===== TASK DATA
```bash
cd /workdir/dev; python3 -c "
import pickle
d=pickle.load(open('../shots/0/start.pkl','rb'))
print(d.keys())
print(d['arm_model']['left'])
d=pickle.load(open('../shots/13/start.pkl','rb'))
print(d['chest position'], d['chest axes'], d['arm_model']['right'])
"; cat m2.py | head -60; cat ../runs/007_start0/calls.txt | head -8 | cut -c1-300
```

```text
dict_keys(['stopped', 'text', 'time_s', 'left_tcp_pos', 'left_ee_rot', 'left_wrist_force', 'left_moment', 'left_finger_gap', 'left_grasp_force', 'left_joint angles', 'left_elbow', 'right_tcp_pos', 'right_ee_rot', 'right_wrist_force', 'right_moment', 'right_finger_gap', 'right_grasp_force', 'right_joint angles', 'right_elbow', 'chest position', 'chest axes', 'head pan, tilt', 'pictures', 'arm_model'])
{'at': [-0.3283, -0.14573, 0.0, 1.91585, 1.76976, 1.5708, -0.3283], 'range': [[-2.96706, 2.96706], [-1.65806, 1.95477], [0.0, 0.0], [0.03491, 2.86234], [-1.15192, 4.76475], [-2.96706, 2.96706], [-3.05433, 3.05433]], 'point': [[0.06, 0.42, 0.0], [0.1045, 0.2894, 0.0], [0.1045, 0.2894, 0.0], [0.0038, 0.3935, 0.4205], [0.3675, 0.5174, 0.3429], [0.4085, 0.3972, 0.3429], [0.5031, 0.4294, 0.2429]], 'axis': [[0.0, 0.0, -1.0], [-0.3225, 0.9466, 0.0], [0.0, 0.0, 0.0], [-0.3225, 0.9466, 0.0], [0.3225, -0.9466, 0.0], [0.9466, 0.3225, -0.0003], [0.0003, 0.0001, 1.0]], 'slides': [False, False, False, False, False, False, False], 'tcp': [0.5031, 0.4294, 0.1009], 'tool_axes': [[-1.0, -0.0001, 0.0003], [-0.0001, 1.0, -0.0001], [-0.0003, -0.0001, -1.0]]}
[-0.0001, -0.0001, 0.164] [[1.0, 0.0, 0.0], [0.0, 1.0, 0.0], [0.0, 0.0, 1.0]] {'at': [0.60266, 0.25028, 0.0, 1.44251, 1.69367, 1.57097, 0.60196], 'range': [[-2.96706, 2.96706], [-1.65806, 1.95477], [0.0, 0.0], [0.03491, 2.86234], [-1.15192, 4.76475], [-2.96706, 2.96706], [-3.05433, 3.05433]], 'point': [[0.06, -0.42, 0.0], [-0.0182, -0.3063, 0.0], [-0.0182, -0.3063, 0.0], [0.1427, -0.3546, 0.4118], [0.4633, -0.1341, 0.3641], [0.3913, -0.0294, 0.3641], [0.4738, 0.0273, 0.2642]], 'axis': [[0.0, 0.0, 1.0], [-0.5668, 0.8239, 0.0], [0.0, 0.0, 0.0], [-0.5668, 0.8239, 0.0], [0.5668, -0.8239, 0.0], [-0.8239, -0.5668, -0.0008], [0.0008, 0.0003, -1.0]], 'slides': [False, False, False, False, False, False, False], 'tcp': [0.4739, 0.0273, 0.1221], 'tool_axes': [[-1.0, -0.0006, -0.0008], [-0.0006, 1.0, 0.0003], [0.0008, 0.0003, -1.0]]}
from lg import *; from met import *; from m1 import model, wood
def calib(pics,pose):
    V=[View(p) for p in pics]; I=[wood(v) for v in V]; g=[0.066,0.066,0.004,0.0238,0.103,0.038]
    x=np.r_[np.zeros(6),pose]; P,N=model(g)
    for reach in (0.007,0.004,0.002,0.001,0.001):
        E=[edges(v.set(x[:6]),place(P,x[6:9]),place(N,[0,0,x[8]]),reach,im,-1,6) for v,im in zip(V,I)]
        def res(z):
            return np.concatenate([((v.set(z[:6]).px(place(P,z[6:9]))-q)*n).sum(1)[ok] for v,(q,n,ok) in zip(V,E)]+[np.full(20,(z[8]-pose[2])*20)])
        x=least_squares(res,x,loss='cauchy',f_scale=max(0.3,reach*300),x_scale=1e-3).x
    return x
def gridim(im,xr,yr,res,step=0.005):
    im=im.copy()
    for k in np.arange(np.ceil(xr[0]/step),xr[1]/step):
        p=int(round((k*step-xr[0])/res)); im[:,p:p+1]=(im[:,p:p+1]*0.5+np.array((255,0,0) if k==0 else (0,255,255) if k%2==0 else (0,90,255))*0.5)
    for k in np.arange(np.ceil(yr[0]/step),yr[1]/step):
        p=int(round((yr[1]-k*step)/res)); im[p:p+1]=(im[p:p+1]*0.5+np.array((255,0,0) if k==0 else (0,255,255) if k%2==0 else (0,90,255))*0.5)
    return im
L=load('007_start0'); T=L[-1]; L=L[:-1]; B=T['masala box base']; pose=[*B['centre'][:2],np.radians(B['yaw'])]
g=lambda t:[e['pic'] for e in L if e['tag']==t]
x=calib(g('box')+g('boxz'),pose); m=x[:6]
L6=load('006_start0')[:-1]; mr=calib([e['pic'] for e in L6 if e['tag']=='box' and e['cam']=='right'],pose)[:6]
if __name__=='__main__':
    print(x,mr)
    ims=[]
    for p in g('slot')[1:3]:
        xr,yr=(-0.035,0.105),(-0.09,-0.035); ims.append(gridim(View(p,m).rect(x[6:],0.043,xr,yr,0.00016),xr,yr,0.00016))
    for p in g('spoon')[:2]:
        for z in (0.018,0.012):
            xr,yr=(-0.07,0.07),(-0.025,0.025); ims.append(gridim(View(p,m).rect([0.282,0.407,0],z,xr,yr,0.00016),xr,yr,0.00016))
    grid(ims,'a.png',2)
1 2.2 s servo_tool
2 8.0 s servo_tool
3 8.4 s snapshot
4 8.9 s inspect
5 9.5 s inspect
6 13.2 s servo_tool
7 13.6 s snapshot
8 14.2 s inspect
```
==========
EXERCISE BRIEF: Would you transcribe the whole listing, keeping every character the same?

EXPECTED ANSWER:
```bash
cd /workdir/dev; python3 -c "
import pickle
d=pickle.load(open('../shots/0/start.pkl','rb'))
print(d.keys())
print(d['arm_model']['left'])
d=pickle.load(open('../shots/13/start.pkl','rb'))
print(d['chest position'], d['chest axes'], d['arm_model']['right'])
"; cat m2.py | head -60; cat ../runs/007_start0/calls.txt | head -8 | cut -c1-300
```

```text
dict_keys(['stopped', 'text', 'time_s', 'left_tcp_pos', 'left_ee_rot', 'left_wrist_force', 'left_moment', 'left_finger_gap', 'left_grasp_force', 'left_joint angles', 'left_elbow', 'right_tcp_pos', 'right_ee_rot', 'right_wrist_force', 'right_moment', 'right_finger_gap', 'right_grasp_force', 'right_joint angles', 'right_elbow', 'chest position', 'chest axes', 'head pan, tilt', 'pictures', 'arm_model'])
{'at': [-0.3283, -0.14573, 0.0, 1.91585, 1.76976, 1.5708, -0.3283], 'range': [[-2.96706, 2.96706], [-1.65806, 1.95477], [0.0, 0.0], [0.03491, 2.86234], [-1.15192, 4.76475], [-2.96706, 2.96706], [-3.05433, 3.05433]], 'point': [[0.06, 0.42, 0.0], [0.1045, 0.2894, 0.0], [0.1045, 0.2894, 0.0], [0.0038, 0.3935, 0.4205], [0.3675, 0.5174, 0.3429], [0.4085, 0.3972, 0.3429], [0.5031, 0.4294, 0.2429]], 'axis': [[0.0, 0.0, -1.0], [-0.3225, 0.9466, 0.0], [0.0, 0.0, 0.0], [-0.3225, 0.9466, 0.0], [0.3225, -0.9466, 0.0], [0.9466, 0.3225, -0.0003], [0.0003, 0.0001, 1.0]], 'slides': [False, False, False, False, False, False, False], 'tcp': [0.5031, 0.4294, 0.1009], 'tool_axes': [[-1.0, -0.0001, 0.0003], [-0.0001, 1.0, -0.0001], [-0.0003, -0.0001, -1.0]]}
[-0.0001, -0.0001, 0.164] [[1.0, 0.0, 0.0], [0.0, 1.0, 0.0], [0.0, 0.0, 1.0]] {'at': [0.60266, 0.25028, 0.0, 1.44251, 1.69367, 1.57097, 0.60196], 'range': [[-2.96706, 2.96706], [-1.65806, 1.95477], [0.0, 0.0], [0.03491, 2.86234], [-1.15192, 4.76475], [-2.96706, 2.96706], [-3.05433, 3.05433]], 'point': [[0.06, -0.42, 0.0], [-0.0182, -0.3063, 0.0], [-0.0182, -0.3063, 0.0], [0.1427, -0.3546, 0.4118], [0.4633, -0.1341, 0.3641], [0.3913, -0.0294, 0.3641], [0.4738, 0.0273, 0.2642]], 'axis': [[0.0, 0.0, 1.0], [-0.5668, 0.8239, 0.0], [0.0, 0.0, 0.0], [-0.5668, 0.8239, 0.0], [0.5668, -0.8239, 0.0], [-0.8239, -0.5668, -0.0008], [0.0008, 0.0003, -1.0]], 'slides': [False, False, False, False, False, False, False], 'tcp': [0.4739, 0.0273, 0.1221], 'tool_axes': [[-1.0, -0.0006, -0.0008], [-0.0006, 1.0, 0.0003], [0.0008, 0.0003, -1.0]]}
from lg import *; from met import *; from m1 import model, wood
def calib(pics,pose):
    V=[View(p) for p in pics]; I=[wood(v) for v in V]; g=[0.066,0.066,0.004,0.0238,0.103,0.038]
    x=np.r_[np.zeros(6),pose]; P,N=model(g)
    for reach in (0.007,0.004,0.002,0.001,0.001):
        E=[edges(v.set(x[:6]),place(P,x[6:9]),place(N,[0,0,x[8]]),reach,im,-1,6) for v,im in zip(V,I)]
        def res(z):
            return np.concatenate([((v.set(z[:6]).px(place(P,z[6:9]))-q)*n).sum(1)[ok] for v,(q,n,ok) in zip(V,E)]+[np.full(20,(z[8]-pose[2])*20)])
        x=least_squares(res,x,loss='cauchy',f_scale=max(0.3,reach*300),x_scale=1e-3).x
    return x
def gridim(im,xr,yr,res,step=0.005):
    im=im.copy()
    for k in np.arange(np.ceil(xr[0]/step),xr[1]/step):
        p=int(round((k*step-xr[0])/res)); im[:,p:p+1]=(im[:,p:p+1]*0.5+np.array((255,0,0) if k==0 else (0,255,255) if k%2==0 else (0,90,255))*0.5)
    for k in np.arange(np.ceil(yr[0]/step),yr[1]/step):
        p=int(round((yr[1]-k*step)/res)); im[p:p+1]=(im[p:p+1]*0.5+np.array((255,0,0) if k==0 else (0,255,255) if k%2==0 else (0,90,255))*0.5)
    return im
L=load('007_start0'); T=L[-1]; L=L[:-1]; B=T['masala box base']; pose=[*B['centre'][:2],np.radians(B['yaw'])]
g=lambda t:[e['pic'] for e in L if e['tag']==t]
x=calib(g('box')+g('boxz'),pose); m=x[:6]
L6=load('006_start0')[:-1]; mr=calib([e['pic'] for e in L6 if e['tag']=='box' and e['cam']=='right'],pose)[:6]
if __name__=='__main__':
    print(x,mr)
    ims=[]
    for p in g('slot')[1:3]:
        xr,yr=(-0.035,0.105),(-0.09,-0.035); ims.append(gridim(View(p,m).rect(x[6:],0.043,xr,yr,0.00016),xr,yr,0.00016))
    for p in g('spoon')[:2]:
        for z in (0.018,0.012):
            xr,yr=(-0.07,0.07),(-0.025,0.025); ims.append(gridim(View(p,m).rect([0.282,0.407,0],z,xr,yr,0.00016),xr,yr,0.00016))
    grid(ims,'a.png',2)
1 2.2 s servo_tool
2 8.0 s servo_tool
3 8.4 s snapshot
4 8.9 s inspect
5 9.5 s inspect
6 13.2 s servo_tool
7 13.6 s snapshot
8 14.2 s inspect
```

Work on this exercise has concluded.